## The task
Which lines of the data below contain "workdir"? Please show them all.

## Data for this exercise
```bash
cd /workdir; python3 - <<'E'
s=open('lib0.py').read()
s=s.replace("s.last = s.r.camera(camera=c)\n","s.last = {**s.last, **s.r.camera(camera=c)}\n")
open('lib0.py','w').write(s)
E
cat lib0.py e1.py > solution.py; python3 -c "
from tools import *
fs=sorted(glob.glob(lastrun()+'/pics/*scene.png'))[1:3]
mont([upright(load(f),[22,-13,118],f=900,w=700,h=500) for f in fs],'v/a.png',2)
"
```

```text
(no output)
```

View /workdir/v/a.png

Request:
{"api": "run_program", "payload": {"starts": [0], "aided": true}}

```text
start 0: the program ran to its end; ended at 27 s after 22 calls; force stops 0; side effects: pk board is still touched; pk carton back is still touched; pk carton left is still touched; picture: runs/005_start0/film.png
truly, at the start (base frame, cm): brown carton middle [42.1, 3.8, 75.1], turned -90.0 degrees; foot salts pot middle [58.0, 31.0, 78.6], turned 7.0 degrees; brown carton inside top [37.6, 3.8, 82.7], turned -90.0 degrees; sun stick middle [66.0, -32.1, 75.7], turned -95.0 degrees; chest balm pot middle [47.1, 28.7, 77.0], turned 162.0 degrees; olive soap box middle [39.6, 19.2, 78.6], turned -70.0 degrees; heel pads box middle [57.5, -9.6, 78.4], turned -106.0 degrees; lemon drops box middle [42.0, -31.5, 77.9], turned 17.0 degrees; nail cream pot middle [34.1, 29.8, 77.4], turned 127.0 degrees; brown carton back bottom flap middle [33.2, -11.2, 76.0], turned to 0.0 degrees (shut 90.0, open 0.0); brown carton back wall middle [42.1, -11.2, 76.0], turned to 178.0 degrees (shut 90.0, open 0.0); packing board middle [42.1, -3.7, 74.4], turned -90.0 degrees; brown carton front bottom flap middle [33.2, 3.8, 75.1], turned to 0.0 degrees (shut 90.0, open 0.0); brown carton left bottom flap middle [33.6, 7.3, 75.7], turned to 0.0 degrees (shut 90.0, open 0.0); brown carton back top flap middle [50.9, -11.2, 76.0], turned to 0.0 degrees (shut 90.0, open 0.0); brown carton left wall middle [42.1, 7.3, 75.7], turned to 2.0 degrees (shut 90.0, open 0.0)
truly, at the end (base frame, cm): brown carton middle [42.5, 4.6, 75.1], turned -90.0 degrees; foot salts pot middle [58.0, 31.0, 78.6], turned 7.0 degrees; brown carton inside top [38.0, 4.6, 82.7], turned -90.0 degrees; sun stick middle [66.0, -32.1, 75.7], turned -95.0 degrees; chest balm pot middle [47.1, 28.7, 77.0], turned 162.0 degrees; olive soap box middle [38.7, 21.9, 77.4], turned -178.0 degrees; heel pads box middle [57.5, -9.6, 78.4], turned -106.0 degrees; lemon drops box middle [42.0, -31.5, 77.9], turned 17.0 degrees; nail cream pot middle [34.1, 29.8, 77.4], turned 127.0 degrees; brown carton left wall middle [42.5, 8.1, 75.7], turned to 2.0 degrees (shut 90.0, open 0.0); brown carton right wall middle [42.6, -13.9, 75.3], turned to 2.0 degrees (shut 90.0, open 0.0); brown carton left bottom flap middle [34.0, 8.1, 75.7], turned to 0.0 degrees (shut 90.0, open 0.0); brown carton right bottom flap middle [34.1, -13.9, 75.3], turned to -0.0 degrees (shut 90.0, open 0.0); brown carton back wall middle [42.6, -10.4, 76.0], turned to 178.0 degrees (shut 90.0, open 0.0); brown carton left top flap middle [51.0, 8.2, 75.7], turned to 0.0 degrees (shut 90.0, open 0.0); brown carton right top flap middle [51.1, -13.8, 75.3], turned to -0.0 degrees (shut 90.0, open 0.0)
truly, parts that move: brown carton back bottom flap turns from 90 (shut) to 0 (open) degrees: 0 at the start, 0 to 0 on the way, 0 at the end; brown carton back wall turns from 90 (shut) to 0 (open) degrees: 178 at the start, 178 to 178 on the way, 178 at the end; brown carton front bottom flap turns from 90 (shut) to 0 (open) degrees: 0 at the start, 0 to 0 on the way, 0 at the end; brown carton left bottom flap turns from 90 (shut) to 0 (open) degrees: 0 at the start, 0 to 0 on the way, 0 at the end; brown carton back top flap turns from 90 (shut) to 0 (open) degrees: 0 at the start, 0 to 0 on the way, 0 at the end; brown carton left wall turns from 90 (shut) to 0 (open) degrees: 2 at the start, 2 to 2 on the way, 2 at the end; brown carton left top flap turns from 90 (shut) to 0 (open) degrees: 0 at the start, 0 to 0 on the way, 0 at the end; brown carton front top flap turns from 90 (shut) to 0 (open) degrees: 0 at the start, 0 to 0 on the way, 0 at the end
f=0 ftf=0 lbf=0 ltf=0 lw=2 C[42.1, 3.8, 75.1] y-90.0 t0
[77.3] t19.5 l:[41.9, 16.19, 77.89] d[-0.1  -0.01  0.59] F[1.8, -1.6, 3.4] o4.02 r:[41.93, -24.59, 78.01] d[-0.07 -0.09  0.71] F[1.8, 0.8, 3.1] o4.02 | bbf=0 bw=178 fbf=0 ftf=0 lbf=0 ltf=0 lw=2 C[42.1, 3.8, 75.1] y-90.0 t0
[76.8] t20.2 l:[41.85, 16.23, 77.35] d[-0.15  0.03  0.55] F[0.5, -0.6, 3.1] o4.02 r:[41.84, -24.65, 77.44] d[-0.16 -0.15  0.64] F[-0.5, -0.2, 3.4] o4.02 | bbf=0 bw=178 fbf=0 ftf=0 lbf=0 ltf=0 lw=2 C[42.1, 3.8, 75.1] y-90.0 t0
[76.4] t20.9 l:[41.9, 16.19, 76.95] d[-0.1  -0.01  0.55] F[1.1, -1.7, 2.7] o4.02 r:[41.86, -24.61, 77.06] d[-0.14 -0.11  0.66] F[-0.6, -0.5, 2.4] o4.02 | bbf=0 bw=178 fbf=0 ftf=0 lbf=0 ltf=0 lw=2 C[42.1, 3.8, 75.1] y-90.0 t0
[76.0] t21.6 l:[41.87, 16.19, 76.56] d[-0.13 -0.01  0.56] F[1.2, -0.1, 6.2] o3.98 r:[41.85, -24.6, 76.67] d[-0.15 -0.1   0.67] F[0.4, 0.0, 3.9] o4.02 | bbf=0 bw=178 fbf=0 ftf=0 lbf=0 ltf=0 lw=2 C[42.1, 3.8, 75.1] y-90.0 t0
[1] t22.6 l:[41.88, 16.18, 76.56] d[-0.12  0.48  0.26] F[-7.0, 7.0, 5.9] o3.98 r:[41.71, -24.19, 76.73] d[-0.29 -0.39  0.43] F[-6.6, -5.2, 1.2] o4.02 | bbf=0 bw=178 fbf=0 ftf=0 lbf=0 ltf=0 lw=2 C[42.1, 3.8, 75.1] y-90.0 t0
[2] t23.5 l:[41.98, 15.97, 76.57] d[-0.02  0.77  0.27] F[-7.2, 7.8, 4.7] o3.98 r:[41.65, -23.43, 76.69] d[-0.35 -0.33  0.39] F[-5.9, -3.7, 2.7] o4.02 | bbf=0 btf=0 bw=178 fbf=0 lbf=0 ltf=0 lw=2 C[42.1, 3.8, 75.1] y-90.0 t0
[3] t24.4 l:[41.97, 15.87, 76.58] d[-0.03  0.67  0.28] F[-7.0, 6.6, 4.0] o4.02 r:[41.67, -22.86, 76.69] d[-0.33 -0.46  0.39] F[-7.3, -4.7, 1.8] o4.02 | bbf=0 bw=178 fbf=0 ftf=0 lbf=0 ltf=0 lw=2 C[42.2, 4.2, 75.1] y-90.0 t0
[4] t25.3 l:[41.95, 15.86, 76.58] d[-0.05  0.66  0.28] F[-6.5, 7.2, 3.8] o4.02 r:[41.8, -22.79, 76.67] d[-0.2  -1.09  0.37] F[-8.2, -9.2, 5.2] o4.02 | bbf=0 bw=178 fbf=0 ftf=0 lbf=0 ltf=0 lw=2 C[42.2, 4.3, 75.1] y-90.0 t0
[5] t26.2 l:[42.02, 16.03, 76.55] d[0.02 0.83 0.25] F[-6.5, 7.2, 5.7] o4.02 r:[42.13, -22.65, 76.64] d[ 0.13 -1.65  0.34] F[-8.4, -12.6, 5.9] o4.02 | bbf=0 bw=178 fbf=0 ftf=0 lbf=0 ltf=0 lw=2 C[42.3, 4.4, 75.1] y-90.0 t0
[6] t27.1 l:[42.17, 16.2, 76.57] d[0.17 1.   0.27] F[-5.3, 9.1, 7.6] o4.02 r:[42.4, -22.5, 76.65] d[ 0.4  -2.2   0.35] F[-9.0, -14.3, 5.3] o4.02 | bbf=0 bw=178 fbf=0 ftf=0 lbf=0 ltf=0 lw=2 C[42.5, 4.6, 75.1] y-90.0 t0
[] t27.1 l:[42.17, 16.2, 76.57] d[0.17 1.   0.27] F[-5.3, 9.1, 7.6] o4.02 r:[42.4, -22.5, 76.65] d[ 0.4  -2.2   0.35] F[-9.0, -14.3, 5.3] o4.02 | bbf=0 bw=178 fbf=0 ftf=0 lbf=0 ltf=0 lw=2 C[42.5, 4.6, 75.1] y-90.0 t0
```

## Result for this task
cd /workdir; python3 - <<'E'
View /workdir/v/a.png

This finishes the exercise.